Faz parte do folclore da família a vez em que eu, com meus 9 ou dez anos de idade, tive que me levantar na sala de aula e responder a uma pergunta da professora. Hoje, eu entendo que a pergunta (de geografia) fora normal e nenhuma intenção malévola a motivara, mas na hora não tive dúvida de que a professora a escolhera especificamente para me arrasar. Vi a fúria brilhar nos seus olhos, juro que ouvi a sua gargalhada de bruxa – coitada da dona Ilka – e senti que se organizava entre meus colegas de aula uma vaia impiedosa, fosse qual fosse minha resposta.

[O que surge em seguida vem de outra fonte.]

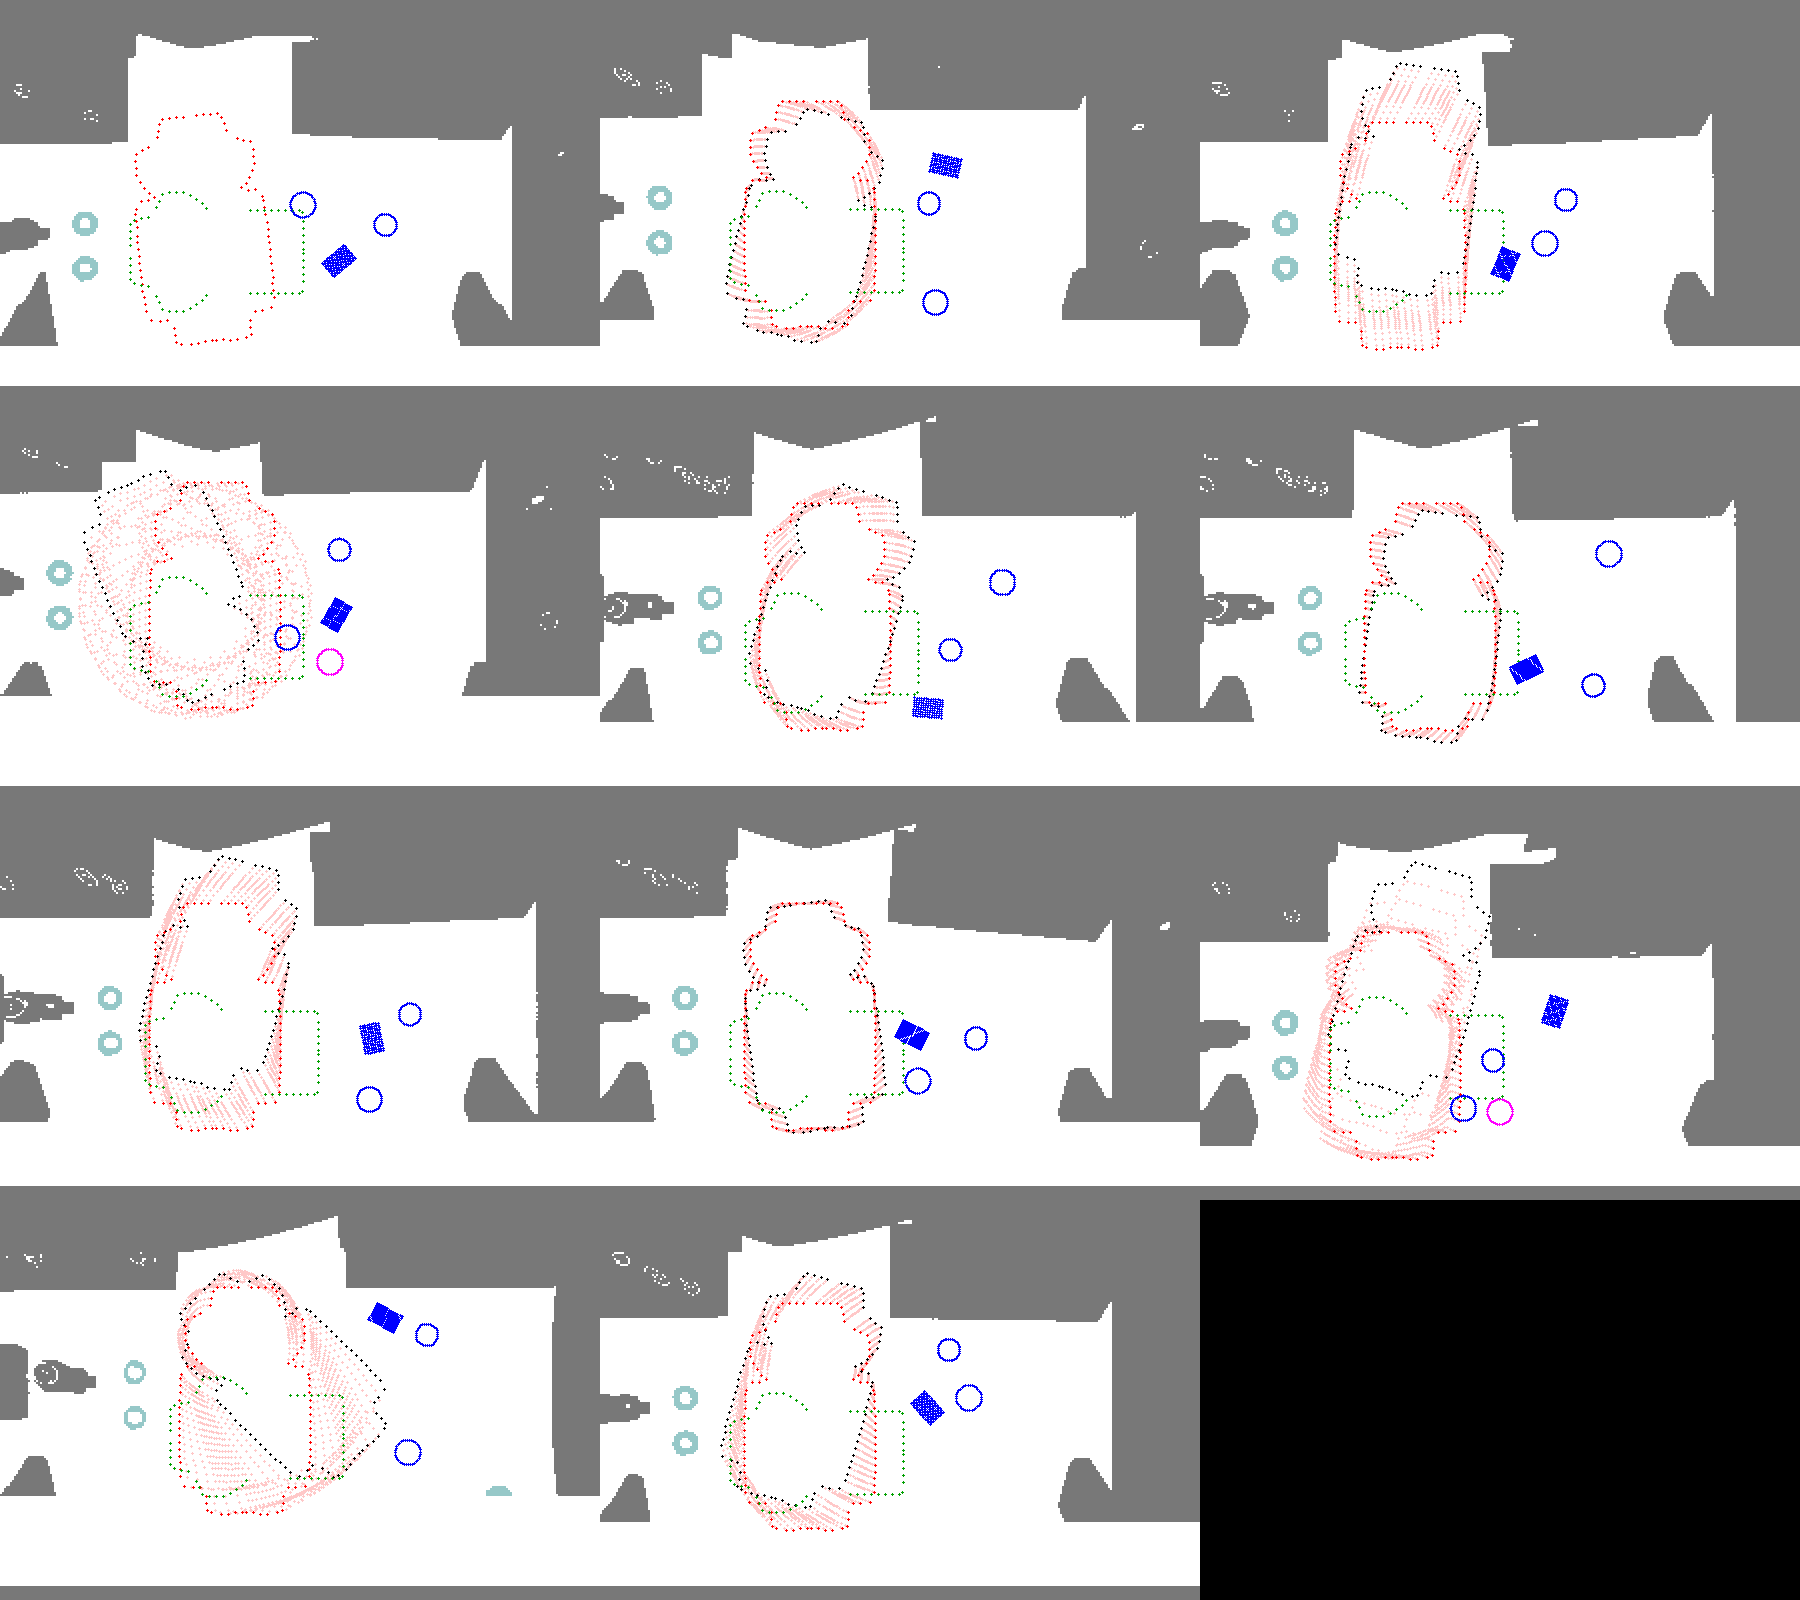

– Senhor Verissimo, qual é a população da China?
A população da China! Como eu ia saber a população da China? Quem sabia a população da China? De onde eu poderia tirar a população da China? Eu obviamente perdera aula em que tinham aprendido qual era a população da China. E agora? Fazer o quê?
As opções:
Fugir. Tentar chegar na porta antes da dona Ilka – que, na sua condição de bruxa, voaria até a porta e barraria meu caminho. Fingir que me dirigia para a porta mas mudar rapidamente de rumo, enganando a dona Ilka, e me atirar pela janela. A vantagem desta opção seria que eu provavelmente quebraria alguma coisa na queda pela janela, causando grande preocupação em todos, que trocariam o desprezo por mim e minha ignorância pela pena, me visitariam no hospital, etc. e esqueceriam a população da China.
Negociar. Pedir para falar em particular com a professora. Inventar uma história de privações e tragédias na família que me impediam de estudar, daí minha pouca informação sobre a população da China. Chorar um pouco.
Radicalizar. Pedir para falar em particular com a professora – e sequestrar a professora!
No fim, optei pela simplificação.
– Senhor Verissimo, qual é a população da China?
Respondi:
– Numerosa.
*
Me lembrei desta história porque soubemos uma do nosso neto, com oito anos. A professora perguntou quando a letra “O”, em final de palavra, tem som de “U”. Resposta dele, fiel a uma tradição da família:
– De vez em quando.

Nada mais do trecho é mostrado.